A couple of years ago the Sultan commanded that a conservatory should be erected in his garden. Glass and other materials were ordered from Europe, and hundreds of men were set at work. It was finished at a cost of over a million of dollars, and His Majesty went to see it. The old idiot—I wish to be respectful as he is a Sultan—was not in a good temper for some reason, and determined not be pleased. He raised his languid eyes to the roof of the building and then turned away.

“I don’t like it,” he said; “destroy it!”

And before night every piece of glass was broken, and the beautiful conservatory was leveled. This is the way the Sultan and his government have been using the money borrowed at a high rate of interest; and they are now borrowing money at high interest to pay that interest. This thing will go on until Turkey can borrow no more money, and then the whole concern will collapse. When she can’t borrow any more, the probabilities are, she will stop the interest on her present debt and give herself no trouble about the principal. Turkey, as a nation, is very much like a great many of her subjects. Every traveller in the East will tell you that he is constantly appealed to to give “backsheesh”—i. e. a gratuity—not only by those who have served him, but by those who have rendered no service whatever, and do not expect to. From the time you enter the Orient till the time you leave it, that word is dinned into your ears so continually that it seems like one prolonged echo.
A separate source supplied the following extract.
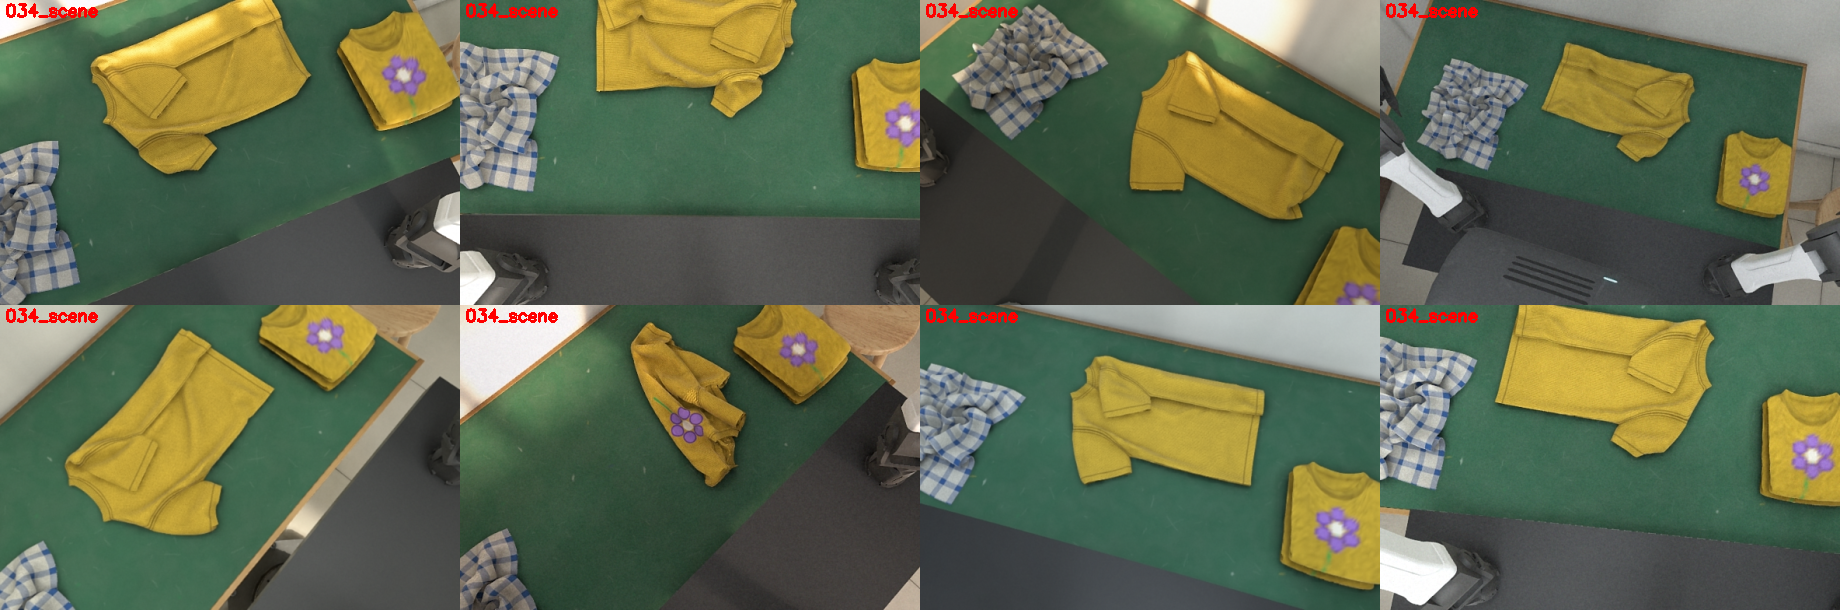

As the natives, young or old, masculine, feminine, or neuter (the latter are the guardians of the harems), appeal thus to the individual foreigner, so Turkey as a nation squats or stands before other nations, and takes up the perpetual demand for “backsheesh.” The foreigner, when first entering the Orient, generally submits to the appeal, and gives of his abundance; but he soon finds that begging is universal, and that the purse of Fortunatus would soon touch bottom. So he becomes prudent, especially as the Oriental is never satisfied. Whether you give copper, silver, or gold, by the piece or by the handful, is all the same, the begging or rather the demanding continues.

The nations and moneyed men of Europe are learning the habits of the Turk, and emulating the example of prudent travellers. Turkey is about at the end of her borrowing, and the collapse of the Ottoman Empire is one of the near possibilities. Russia is patiently waiting; Austria is waiting; Prussia is waiting; and the other nations are waiting for the dissolving view which will enable them to reconstruct the map of Europe. None of them are likely to take any measures to hurry “the sick man” to his end, as he is going in that direction with a rapidity that ought to be satisfactory to the on-lookers.

Through fleets of ships and steamers we threaded our way from Galatz and along a tortuous channel through a forest of reeds, till we passed Selino, and were tossing on the waters of the Black sea, with the prow of our steamer towards Odessa.